Monika menelan salivanya dengan paksa. Dua pria ini mengingatkannya pada pengawal khusus yang sering dia lihat dalam film, mengawal tuan besar keluarga konglomerat atau semacamnya. Tapi, kenapa mereka mencarinya?

"Maaf, saya sedang bekerja. Jika ada yang ingin Anda sampaikan, katakan saja di sini." Monika memberanikan diri menghadapi mereka. Dia tidak ingin membahayakan dirinya sendiri.

"Anda mengenal Jonathan Wu?" Pria itu menunjukkan foto seorang pria yang sangat Monika kenal. Itu ayah kandungnya. Pria keturunan Tionghoa itu mengabaikan ibunya demi menikah dengan wanita lain.

Monika tak langsung menjawab, meraba ke mana arah pembicaraan mereka. "Maaf, mungkin Anda salah mengenali orang. Saya tidak memiliki urusan dengannya lagi."

"Apa Anda mengenalnya?" ulang pria itu lagi. "Dia membutuhkan bantuan Anda sekarang."

Beberapa detik berlalu, Monika masih bungkam tapi memikirkan keselamatan pria itu.

"Apa ada masalah?"

Pria berpakaian hitam itu mengangguk, pura-pura bertanya. "Tuan meminta saya menjemput Anda sekarang juga. Apa hubungan Anda dengan tuan Jonathan?"

"Itu Ayah saya." Mau tak mau, Monika akhirnya mengakui pria itu sebagai ayahnya. Entah kenapa hatinya tidak tenang, takut sesuatu yang buruk terjadi pada pria itu.

"Kalau begitu silakan ikut kami. Kami akan mengantar Anda menemui Ayah Anda."

Monika menggeleng tegas. "Tunggu!" Suaranya sedikit meninggi. "Katakan padaku, apa masalahnya!"

Monika menatap sekeliling. Dirinya sudah menjadi pusat perhatian di sini. Beberapa pengunjung minimarket mulai memperhatikannya. Tidak baik jika obrolan ini didengar banyak orang.

Monika mendekat ke arah rekan kerjanya dan membisikkan sesuatu, meminta pria ini meng-handle meja kasir selama dia pergi.

Wanita dengan seragam warna biru itu melangkah ke luar toko, mengikuti dua orang pria yang datang menemuinya. Meski belum bisa membaca apa yang sebenarnya terjadi, Monika merasa ayahnya melakukan kesalahan yang besar.

"Apa yang terjadi? Kenapa Tuan-Tuan mencari saya?" Monika berbicara dengan dua orang tukang pukul di hadapannya. Tanpa bertanya sekalipun, semua orang tahu itulah profesi utama mereka.

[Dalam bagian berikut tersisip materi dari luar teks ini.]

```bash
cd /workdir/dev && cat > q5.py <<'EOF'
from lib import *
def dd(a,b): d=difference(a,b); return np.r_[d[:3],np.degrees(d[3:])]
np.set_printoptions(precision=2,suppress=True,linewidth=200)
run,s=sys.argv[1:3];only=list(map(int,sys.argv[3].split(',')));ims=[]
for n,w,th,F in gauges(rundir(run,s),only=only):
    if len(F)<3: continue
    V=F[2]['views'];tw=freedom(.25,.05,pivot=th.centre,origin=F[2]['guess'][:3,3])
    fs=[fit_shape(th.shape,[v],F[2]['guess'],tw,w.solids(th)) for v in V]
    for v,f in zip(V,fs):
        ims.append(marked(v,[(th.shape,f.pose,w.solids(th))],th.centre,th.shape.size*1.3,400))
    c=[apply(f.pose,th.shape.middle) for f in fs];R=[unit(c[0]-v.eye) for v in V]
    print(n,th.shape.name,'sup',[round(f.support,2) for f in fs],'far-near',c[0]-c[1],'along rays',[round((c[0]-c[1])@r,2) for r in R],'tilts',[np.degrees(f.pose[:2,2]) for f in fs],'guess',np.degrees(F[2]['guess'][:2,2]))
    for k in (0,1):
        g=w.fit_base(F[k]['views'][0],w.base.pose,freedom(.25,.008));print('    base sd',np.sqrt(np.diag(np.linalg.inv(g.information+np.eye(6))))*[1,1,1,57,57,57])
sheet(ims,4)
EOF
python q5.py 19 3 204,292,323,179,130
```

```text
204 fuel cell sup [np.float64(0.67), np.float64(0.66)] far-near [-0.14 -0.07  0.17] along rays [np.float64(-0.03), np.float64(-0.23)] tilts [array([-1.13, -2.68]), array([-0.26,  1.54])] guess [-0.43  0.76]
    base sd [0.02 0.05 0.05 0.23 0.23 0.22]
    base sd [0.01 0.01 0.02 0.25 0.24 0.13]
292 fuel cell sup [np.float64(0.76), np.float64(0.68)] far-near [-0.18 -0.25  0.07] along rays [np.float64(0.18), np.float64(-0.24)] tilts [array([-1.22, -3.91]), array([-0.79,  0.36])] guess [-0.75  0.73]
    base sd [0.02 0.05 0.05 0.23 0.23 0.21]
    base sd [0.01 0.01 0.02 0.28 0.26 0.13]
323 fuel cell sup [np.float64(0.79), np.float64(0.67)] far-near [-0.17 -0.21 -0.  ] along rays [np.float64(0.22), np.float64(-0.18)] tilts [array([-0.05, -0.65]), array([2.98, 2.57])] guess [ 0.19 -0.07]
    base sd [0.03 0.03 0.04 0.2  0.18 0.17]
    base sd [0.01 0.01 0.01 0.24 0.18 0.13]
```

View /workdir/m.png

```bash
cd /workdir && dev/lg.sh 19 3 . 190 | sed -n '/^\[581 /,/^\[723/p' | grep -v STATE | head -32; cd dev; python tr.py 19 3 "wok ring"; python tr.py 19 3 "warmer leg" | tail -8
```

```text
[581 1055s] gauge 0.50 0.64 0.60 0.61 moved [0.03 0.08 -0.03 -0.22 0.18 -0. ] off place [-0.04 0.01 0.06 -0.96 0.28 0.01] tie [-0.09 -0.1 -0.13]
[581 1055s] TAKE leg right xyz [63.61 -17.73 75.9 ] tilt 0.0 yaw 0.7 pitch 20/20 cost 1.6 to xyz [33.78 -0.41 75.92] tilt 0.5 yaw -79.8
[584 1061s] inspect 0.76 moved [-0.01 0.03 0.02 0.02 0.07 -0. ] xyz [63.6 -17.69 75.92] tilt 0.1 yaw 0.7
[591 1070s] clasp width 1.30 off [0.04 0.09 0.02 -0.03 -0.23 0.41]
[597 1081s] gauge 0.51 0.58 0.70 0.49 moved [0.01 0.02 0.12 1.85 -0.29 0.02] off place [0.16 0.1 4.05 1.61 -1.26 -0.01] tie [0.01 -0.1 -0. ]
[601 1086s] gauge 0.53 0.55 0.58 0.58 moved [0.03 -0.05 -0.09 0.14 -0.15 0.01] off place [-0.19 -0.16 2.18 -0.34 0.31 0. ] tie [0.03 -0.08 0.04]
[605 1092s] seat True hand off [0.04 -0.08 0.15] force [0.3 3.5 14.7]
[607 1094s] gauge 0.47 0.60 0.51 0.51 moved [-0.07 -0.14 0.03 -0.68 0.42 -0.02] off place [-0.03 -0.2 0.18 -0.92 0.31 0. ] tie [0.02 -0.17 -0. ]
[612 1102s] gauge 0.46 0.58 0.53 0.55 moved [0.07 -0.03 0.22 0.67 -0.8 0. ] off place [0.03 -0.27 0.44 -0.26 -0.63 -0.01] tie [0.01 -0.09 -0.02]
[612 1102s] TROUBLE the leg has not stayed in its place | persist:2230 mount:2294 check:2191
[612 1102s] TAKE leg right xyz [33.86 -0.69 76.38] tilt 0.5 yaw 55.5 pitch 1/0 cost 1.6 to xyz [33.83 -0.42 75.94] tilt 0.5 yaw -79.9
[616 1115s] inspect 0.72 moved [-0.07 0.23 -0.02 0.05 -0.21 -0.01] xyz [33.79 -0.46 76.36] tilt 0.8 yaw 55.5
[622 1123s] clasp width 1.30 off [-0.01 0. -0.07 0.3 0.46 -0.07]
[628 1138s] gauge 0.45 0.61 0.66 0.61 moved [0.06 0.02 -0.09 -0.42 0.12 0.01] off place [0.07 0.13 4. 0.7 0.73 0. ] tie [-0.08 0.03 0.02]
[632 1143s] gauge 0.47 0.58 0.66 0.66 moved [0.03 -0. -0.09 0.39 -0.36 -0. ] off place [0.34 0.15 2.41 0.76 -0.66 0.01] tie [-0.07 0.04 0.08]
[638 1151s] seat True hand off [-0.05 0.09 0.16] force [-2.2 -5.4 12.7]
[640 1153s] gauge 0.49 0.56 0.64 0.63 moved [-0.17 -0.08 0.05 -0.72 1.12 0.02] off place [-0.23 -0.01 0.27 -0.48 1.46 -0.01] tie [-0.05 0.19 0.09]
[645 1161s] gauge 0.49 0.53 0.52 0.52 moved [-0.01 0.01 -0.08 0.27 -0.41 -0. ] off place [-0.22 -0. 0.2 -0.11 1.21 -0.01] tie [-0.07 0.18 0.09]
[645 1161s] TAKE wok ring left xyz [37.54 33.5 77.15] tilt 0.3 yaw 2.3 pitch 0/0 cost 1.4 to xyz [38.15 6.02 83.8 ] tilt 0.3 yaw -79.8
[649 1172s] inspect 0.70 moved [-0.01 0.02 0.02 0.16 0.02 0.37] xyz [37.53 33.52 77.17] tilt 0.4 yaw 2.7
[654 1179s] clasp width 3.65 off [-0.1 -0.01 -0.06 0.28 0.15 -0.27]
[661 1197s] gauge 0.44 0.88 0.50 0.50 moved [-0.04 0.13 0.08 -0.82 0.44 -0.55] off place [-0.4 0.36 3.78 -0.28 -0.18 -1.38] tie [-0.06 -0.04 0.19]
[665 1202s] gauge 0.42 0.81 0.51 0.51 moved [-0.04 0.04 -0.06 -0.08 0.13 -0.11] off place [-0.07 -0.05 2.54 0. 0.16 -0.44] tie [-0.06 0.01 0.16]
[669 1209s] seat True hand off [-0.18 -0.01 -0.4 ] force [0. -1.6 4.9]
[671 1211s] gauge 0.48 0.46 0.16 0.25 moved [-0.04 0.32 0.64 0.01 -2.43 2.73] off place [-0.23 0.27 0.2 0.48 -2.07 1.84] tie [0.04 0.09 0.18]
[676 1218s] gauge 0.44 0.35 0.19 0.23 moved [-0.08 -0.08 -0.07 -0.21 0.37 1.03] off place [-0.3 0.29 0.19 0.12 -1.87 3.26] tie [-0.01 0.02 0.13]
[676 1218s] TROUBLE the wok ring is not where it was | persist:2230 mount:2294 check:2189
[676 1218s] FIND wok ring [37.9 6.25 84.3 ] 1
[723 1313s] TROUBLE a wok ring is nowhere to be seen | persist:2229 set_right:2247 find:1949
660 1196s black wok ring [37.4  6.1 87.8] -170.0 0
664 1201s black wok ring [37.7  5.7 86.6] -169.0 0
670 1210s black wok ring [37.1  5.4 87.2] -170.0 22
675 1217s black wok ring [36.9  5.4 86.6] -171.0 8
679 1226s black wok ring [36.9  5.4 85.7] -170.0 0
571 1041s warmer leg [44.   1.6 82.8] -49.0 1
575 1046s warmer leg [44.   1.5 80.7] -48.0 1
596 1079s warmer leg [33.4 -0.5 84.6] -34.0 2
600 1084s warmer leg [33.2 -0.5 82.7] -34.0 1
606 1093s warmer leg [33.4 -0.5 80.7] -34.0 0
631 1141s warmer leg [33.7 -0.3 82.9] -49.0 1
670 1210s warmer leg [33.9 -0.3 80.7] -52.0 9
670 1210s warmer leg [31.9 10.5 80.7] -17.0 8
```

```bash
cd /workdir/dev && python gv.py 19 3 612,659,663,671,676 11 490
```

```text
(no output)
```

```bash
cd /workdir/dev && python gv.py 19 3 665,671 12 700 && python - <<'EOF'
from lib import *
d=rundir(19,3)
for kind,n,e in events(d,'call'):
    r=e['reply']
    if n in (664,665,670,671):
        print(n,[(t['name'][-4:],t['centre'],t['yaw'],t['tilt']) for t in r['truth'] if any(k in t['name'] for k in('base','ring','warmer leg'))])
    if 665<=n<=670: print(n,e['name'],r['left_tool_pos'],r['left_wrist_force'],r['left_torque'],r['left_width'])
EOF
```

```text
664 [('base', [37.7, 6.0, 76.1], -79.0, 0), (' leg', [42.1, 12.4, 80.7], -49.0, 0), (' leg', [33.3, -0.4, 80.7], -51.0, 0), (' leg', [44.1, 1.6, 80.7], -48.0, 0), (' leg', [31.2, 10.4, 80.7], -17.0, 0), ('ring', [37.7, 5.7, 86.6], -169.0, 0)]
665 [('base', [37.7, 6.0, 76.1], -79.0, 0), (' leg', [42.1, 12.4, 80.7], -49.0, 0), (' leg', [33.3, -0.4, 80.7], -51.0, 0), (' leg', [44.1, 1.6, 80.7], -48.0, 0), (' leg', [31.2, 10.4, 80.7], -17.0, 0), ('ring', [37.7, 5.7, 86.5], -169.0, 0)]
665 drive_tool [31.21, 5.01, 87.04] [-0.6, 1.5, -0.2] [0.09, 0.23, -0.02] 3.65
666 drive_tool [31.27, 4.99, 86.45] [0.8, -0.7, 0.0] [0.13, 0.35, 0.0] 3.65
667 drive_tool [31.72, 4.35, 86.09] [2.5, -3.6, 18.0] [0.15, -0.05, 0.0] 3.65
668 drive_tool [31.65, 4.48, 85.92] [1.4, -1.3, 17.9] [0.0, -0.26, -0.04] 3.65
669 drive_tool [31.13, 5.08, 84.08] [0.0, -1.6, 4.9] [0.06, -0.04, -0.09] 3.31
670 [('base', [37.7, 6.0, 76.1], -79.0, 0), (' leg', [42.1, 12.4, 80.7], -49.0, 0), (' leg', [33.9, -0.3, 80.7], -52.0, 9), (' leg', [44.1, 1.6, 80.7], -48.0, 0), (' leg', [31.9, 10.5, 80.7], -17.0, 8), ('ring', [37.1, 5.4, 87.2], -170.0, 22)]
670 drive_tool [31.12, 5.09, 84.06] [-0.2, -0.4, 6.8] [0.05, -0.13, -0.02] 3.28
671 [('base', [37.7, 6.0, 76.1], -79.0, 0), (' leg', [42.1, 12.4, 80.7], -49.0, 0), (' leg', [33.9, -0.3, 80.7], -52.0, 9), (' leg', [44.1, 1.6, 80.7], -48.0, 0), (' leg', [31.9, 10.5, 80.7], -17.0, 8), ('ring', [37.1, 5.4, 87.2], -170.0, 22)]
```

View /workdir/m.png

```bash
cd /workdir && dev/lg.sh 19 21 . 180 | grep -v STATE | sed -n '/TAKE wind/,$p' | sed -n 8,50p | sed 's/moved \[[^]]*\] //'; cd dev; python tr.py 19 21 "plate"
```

"Anda tahu di mana dia sekarang?" pria itu kembali bertanya. Sekilas dia mengangguk pada rekannya.

Monika menarik napas dalam-dalam. Ini bukan pertanyaan pertama yang dia dengar tentang ayah b*rengseknya itu. Sebelumnya, beberapa bulan yang lalu, ada debt collector yang menemuinya, bertanya di mana Jonathan berada.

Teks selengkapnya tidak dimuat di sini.